Compare the version Debezium is currently reading with the current latest version.

Additionally, there could be problems with global variables like expire_logs_days and binlog_expire_logs_seconds, but if you have not changed them and they are still at the default, they probably are not the issue.

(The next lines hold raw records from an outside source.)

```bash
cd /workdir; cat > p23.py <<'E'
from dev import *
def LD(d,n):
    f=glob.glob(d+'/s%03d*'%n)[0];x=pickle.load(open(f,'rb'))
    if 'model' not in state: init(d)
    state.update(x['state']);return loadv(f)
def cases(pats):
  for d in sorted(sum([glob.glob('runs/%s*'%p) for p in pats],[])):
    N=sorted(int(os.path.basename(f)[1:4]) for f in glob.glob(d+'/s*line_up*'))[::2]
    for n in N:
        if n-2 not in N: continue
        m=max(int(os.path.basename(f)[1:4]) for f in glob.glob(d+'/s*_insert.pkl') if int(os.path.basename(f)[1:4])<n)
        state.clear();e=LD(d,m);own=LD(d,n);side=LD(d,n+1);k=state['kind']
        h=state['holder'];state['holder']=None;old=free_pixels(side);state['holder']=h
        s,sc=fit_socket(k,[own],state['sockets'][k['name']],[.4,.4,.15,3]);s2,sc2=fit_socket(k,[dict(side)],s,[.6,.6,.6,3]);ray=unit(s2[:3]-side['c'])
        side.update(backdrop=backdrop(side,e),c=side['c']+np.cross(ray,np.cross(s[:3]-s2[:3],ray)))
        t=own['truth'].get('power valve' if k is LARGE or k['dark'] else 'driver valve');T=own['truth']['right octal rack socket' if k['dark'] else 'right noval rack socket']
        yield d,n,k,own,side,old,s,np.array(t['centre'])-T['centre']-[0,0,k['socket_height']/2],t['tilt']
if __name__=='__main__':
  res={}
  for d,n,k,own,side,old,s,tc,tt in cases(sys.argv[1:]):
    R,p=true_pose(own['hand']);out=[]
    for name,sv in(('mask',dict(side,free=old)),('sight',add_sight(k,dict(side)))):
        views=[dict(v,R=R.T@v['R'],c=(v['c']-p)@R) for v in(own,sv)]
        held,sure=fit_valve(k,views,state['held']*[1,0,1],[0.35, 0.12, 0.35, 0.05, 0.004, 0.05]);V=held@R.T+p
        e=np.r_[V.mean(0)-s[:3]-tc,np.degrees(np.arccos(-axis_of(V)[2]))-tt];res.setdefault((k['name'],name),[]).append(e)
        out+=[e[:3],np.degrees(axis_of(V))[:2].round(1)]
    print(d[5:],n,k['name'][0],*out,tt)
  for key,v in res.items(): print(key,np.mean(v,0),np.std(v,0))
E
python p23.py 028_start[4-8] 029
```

Then force Kafka/Debezium to move the consumer offset to a valid position.

apiVersion: v1
kind: Pod
metadata:
  name: kafka-client
  namespace: default
spec:
  containers:
    - name: kafka
      image: confluentinc/cp-kafka:latest
      command:
        - sleep
        - "3600"

Bring up this helper pod first. If the Kafka shell tools are already available elsewhere, this step can be skipped.

After that:

kubectl exec -it kafka-client -n default -- /bin/sh
cd /usr/bin
./kafka-consumer-groups --bootstrap-server my-cluster-kafka-bootstrap.strimzi-debezium.svc.cluster.local:9092 --group inventory-connector --reset-offsets --to-latest --all-topics --execute

This resets the connector group’s offsets for all topics to the latest position. Any database changes between the old offset and the new one will not be captured, so this is a recovery operation that must be used carefully.

Here are the results.

How I Verified It

Running Kafka and Debezium on Kubernetes with Strimzi screenshot 01

kubectl exec -it my-cluster-kafka-0 -n strimzi-debezium -- bin/kafka-console-consumer.sh --bootstrap-server my-cluster-kafka-bootstrap:9092 --topic {topic-name} --from-beginning

Operational Takeaway

Strimzi lifts Kafka operation into Kubernetes objects, but it does not remove operational responsibility. TLS, heap sizing, connector images, topic replication, binlog retention, and offset reset all connect directly to real failure modes. Once a CDC pipeline is attached, it becomes part of the data flow, so failure and recovery need to be designed from the beginning.

Running this shows the messages Kafka is producing.